If you’re self-critical of your performance and dwell on shortcomings, how will you grow your confidence from competition to competition?

We know perfectionists, for example, tend to be very self-critical and scold themselves for mistakes. How many times after a game have you said, “If only I hadn’t missed those two easy shots, we might have won the game?”

Athletes who are committed to improvement, especially perfectionists, sabotage their confidence by being overly harsh about their performance. When assessing their own performance, these athletes:

  • Focus on the mistakes they made
  • Are self-critical of their performance
  • Can’t remember the good plays or shots
  • Disqualify any positives about their performance
  • Can’t feel satisfied even when they do well because they never perform up to their high expectations
  • Want to perform perfectly and view less than perfect as a failure

Let’s not forget parents… In their efforts to help their kids improve, they can instill a critical mindset: “John, how did you miss those easy passes?” a parent asks after the game.

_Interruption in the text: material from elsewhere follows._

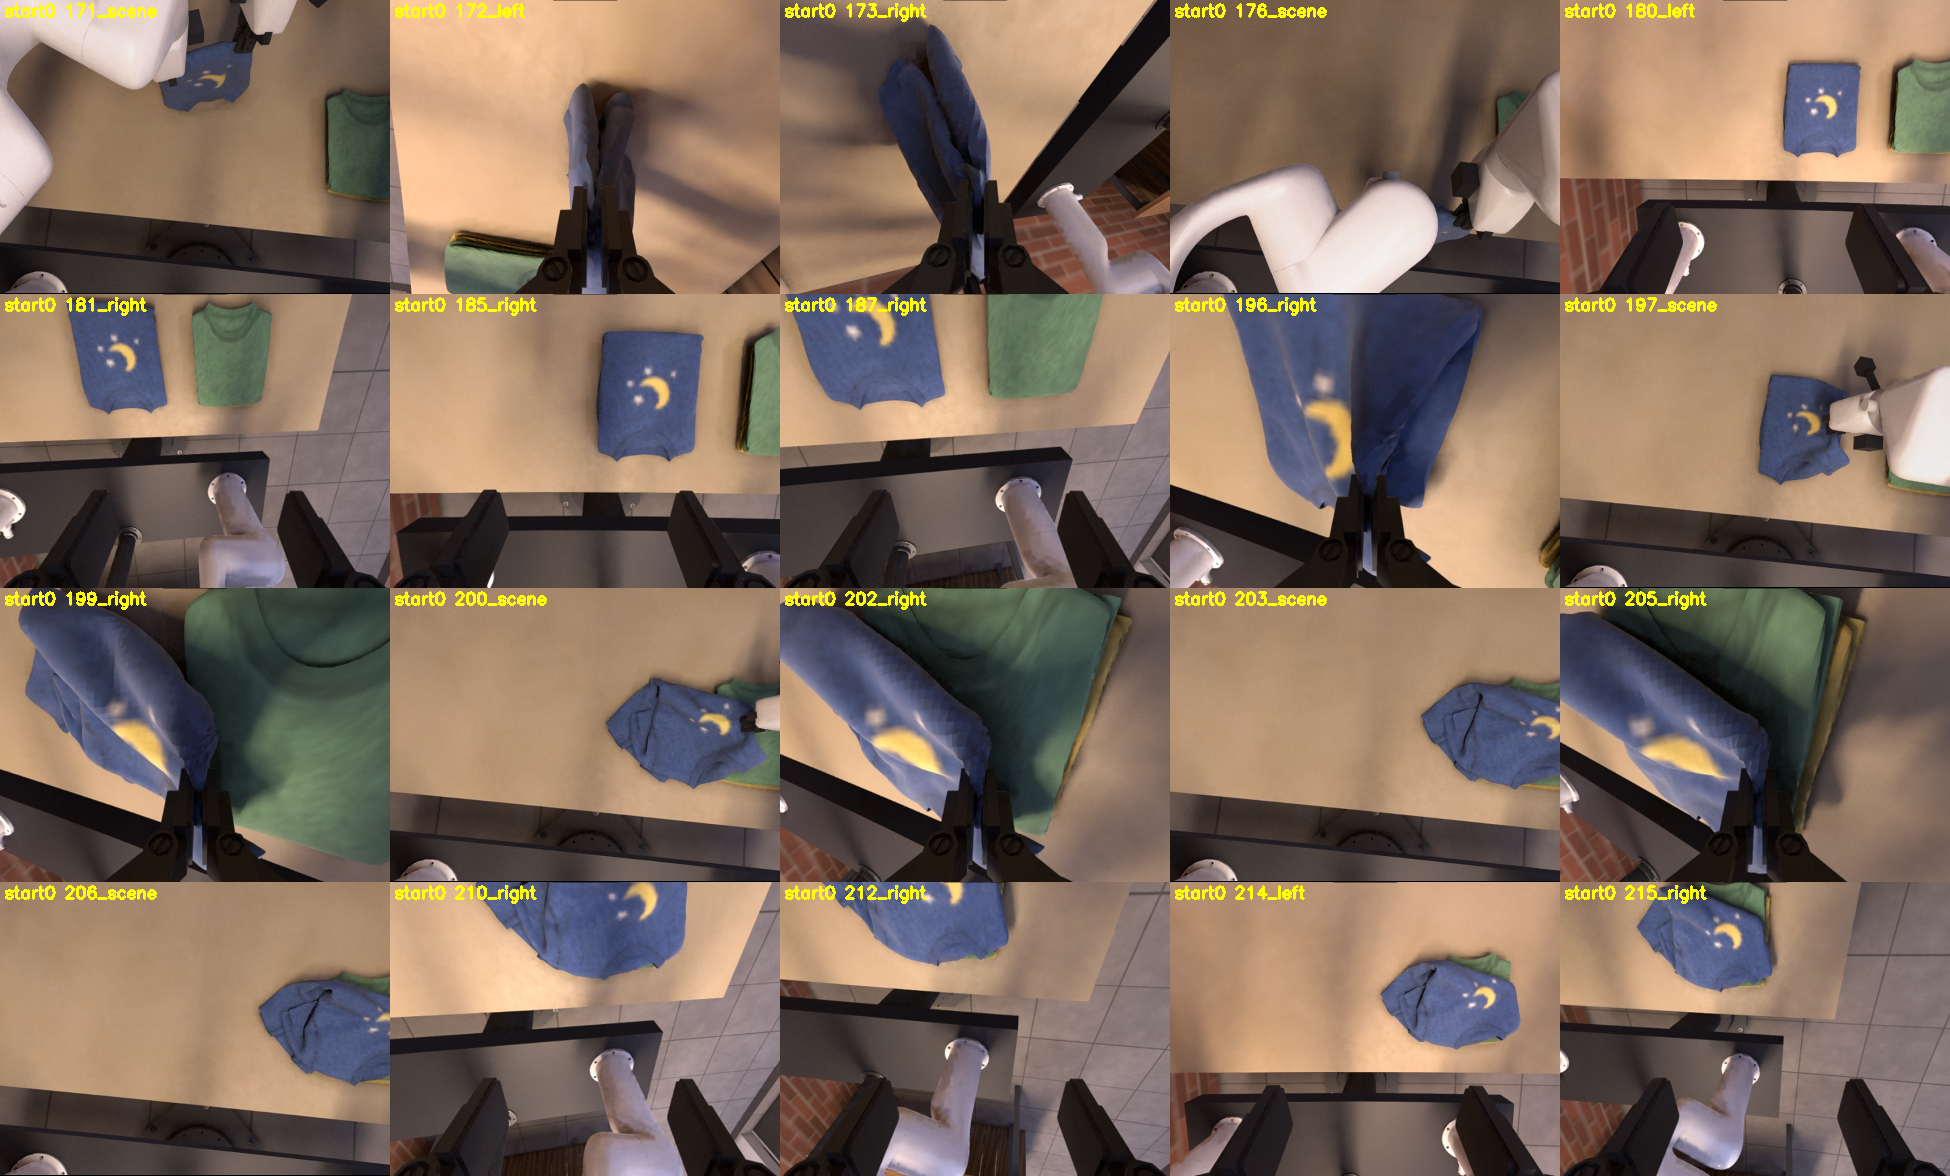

Often parents are well meaning and want to help their athletes, but sometimes they focus on their athletes’ mistakes or shortcomings.

What can you or your athletes do to avoid this confidence buster? After all, you want to earn confidence with each performance, not tear it down.

Here are a few mental game strategies to consider:

(1) First, try to be objective about your performance (instead of subjective). When athletes are subjective, the emotions take over, such as frustration and anger, and that’s when you can be the most self-critical.

(2) Be your own best coach. How would you look at your game if you pretended to be the most positive coach you know? What are two positive things a coach might tell you about your performance that would make you feel satisfied or more confident about today’s game?

(3) Focus on your assets instead of mistakes. Ask yourself: What are two things you did well in today’s competition? Discuss these first with a teammate, parent, or coach. Avoiding dwelling on the plays, shots, or routines that got away from you.

(4) Focus on how to improve, not shortcomings. Instead of thinking about all the reasons you failed or messed up in today’s game, think about what you want to improve in next week’s practice. Feel confident knowing you’ll work to improve areas that will help you perform better in the next competition.

Do not derail your confidence–the confidence you have gained from years of practice and competition–with self-criticism and self-reproach after you compete.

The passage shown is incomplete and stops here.